Una hora antes, los manifestantes concentrados en la plaza de Neptuno, junto a la jaula montada en la Carrera de San Jerónimo para impedir el paso hacia las Cortes, habían empezado a caminar en dirección a Cibeles. De allí, en una manifestación espontánea a la que se había ido uniendo cada vez más gente, subieron por Alcalá hasta Sol. Allí les esperaba un cuello de botella que había montando la policía con las furgonetas de forma que, irremediablemente todo el mundo tenía que dirigirse hacia la calle de Espoz y Mina. Era un intento de acorralar y encerrar a los manifestantes. Los policías ya se habían puesto los cascos y echado mano a las porras, justo antes de que los participantes en la concentración abandonaran Neptuno. Y La mayoría de los que allí estaban, sabían lo que pasa cuando la policía echa mano de los cascos colgados del cinturón y se los ponen. Lo siguiente son los golpes indiscriminados, las carreras, las detenciones, los moretones, ...

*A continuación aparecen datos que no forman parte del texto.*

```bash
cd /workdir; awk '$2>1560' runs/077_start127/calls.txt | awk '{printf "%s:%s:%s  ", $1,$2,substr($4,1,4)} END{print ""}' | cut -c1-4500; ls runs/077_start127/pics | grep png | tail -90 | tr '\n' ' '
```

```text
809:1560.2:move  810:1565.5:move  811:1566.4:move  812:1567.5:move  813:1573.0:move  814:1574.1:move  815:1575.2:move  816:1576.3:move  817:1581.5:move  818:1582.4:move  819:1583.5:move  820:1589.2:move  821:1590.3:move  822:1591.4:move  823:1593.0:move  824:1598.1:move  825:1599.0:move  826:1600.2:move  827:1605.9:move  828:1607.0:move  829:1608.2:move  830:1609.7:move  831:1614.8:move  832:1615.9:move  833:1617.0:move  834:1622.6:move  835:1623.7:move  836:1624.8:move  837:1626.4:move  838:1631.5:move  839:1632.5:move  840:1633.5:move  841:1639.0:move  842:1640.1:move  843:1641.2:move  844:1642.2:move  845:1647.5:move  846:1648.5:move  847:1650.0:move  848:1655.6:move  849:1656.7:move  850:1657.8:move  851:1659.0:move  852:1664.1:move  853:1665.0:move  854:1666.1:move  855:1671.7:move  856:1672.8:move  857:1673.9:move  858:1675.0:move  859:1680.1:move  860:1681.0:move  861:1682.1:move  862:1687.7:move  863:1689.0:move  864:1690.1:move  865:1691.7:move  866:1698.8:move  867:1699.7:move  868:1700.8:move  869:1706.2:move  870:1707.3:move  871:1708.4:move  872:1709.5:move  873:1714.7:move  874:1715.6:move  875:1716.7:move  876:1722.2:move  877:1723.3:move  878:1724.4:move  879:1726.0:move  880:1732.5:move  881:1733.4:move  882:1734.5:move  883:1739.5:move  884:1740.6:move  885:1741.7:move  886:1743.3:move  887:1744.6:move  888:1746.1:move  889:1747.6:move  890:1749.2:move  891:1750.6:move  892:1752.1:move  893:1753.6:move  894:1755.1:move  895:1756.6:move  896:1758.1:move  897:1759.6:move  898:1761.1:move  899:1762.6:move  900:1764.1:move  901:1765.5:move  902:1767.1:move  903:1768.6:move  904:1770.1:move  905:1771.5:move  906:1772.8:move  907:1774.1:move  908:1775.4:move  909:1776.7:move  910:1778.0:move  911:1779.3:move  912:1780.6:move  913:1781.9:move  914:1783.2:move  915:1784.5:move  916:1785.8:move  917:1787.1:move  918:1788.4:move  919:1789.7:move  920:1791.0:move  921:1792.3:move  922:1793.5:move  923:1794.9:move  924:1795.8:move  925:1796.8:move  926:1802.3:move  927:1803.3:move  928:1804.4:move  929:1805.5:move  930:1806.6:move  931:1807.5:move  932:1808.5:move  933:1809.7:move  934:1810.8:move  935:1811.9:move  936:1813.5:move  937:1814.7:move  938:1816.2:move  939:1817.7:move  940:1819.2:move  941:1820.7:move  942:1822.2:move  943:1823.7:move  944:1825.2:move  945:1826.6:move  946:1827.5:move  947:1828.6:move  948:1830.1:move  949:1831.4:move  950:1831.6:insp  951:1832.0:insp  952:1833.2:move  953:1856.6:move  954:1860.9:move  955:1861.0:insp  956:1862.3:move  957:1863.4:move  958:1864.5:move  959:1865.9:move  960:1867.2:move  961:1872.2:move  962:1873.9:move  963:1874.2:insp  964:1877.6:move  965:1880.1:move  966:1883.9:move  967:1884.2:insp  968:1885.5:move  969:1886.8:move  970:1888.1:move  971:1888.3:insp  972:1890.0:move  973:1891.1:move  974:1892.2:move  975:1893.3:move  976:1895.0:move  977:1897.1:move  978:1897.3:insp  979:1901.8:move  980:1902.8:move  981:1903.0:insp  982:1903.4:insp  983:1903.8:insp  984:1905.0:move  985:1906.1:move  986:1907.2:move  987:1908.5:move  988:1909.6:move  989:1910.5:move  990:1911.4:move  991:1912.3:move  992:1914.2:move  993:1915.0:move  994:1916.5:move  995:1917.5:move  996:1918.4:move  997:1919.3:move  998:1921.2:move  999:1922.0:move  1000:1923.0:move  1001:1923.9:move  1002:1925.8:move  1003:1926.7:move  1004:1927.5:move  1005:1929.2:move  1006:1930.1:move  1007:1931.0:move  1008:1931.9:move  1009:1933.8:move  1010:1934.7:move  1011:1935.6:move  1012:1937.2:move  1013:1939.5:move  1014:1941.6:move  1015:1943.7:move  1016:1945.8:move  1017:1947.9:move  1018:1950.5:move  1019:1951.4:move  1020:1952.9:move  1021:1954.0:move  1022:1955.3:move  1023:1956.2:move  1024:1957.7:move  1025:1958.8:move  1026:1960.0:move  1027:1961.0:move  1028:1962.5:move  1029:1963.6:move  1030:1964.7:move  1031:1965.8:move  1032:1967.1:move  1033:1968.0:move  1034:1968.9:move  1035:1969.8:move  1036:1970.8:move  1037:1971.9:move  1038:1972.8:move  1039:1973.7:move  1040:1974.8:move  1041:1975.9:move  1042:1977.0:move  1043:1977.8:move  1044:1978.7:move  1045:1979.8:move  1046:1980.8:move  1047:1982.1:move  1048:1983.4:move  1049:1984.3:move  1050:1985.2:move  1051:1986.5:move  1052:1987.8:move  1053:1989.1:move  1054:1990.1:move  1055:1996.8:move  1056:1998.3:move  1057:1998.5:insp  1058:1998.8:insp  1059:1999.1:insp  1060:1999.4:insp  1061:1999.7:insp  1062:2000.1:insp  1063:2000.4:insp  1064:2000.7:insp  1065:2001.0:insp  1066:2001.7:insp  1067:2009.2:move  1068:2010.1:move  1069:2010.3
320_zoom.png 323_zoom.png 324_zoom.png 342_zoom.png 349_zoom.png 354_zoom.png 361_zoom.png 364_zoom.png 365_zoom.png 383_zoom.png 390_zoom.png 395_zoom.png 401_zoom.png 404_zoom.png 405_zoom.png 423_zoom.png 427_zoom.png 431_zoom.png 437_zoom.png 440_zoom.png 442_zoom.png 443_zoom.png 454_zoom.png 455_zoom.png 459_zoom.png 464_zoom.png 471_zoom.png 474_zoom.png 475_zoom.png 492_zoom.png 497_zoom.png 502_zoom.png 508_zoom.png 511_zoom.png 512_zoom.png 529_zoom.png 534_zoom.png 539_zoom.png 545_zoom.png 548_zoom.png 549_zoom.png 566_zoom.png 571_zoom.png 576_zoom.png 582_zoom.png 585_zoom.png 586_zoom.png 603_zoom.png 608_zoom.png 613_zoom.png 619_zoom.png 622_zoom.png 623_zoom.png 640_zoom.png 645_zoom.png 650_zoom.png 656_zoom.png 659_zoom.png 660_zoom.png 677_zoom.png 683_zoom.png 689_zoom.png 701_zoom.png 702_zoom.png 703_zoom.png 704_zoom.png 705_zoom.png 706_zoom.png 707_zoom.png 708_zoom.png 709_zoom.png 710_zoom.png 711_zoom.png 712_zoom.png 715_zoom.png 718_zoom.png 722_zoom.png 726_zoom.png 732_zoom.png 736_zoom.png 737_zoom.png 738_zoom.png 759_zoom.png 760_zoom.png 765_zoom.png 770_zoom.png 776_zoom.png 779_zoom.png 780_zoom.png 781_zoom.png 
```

Un numeroso grupo de manifestantes había logrado escabullirse de la encerrona por el Pasaje de Mathéu y dirigirse hacia la calle de la Victoria. De allí, callejeando habían llegado de nuevo casi hasta la calle Atocha. Pretendían volver al mismo lugar de dónde habían partido, la plaza de Neptuno. Pero en la esquina de Núñez de Arce con Álvarez Gato, unos encapuchados, habían volcado un contenedor de vidrio y estaban disparando botellas hacia la policía que los esperaba en Santa Ana.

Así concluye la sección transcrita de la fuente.